Issue
I'm trying to find the slope and y-intercept coefficients for a linear equation. I created a test domain and range to make sure the numbers I was receiving were correct. The equation should be y = 2x + 1, but the model is saying the slope is 24 and the y-intercept is 40.3125. The model accurately predicts every value I give it, but I'm questioning how I can get the proper values.
import matplotlib.pyplot as plt
import numpy as np
from sklearn import datasets, linear_model
from sklearn.metrics import mean_squared_error, r2_score
from sklearn.model_selection import train_test_split
from sklearn.preprocessing import StandardScaler
X = np.arange(0, 40)
y = (2 * X) + 1
X_train, X_test, y_train, y_test = train_test_split(X, y, test_size=.2, random_state=0)
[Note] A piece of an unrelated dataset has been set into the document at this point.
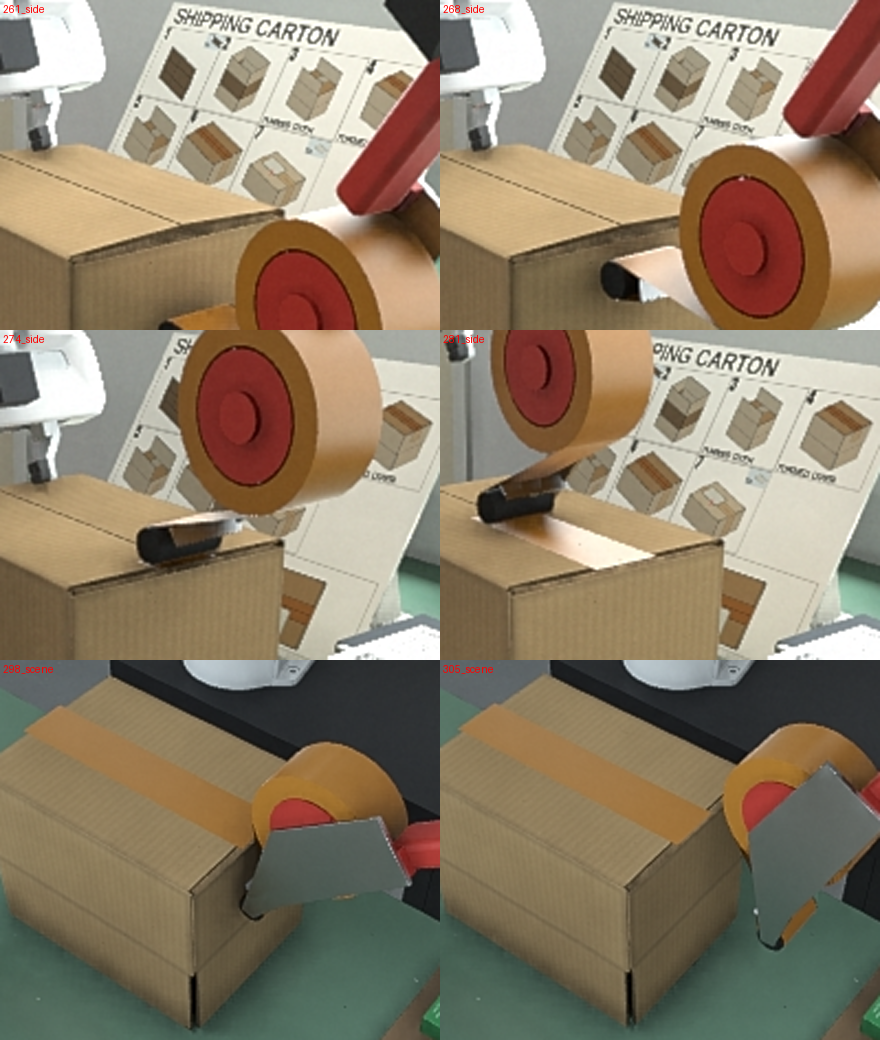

X_train = [[i] for i in X_train]
X_test = [[i] for i in X_test]
sc = StandardScaler()
X_train = sc.fit_transform(X_train)
X_test = sc.transform(X_test)
regr = linear_model.LinearRegression()
regr.fit(X_train, y_train)
y_pred = regr.predict(X_test)
print('Coefficients: \n', regr.coef_)
print('Y-intercept: \n', regr.intercept_)
print('Mean squared error: %.2f'
% mean_squared_error(y_test, y_pred))
print('Coefficient of determination: %.2f'
% r2_score(y_test, y_pred))
plt.scatter(X_test, y_test, color='black')
plt.plot(X_test, y_pred, color='blue', linewidth=3)
print(X_test)
plt.xticks()
plt.yticks()
plt.show()
Solution
This is happening because you scaled your training and testing data. So even though you generated y
as a linear function of X
, you converted X_train
and X_test
onto another scale by standardizing it (subtract the mean and divide by the standard deviation).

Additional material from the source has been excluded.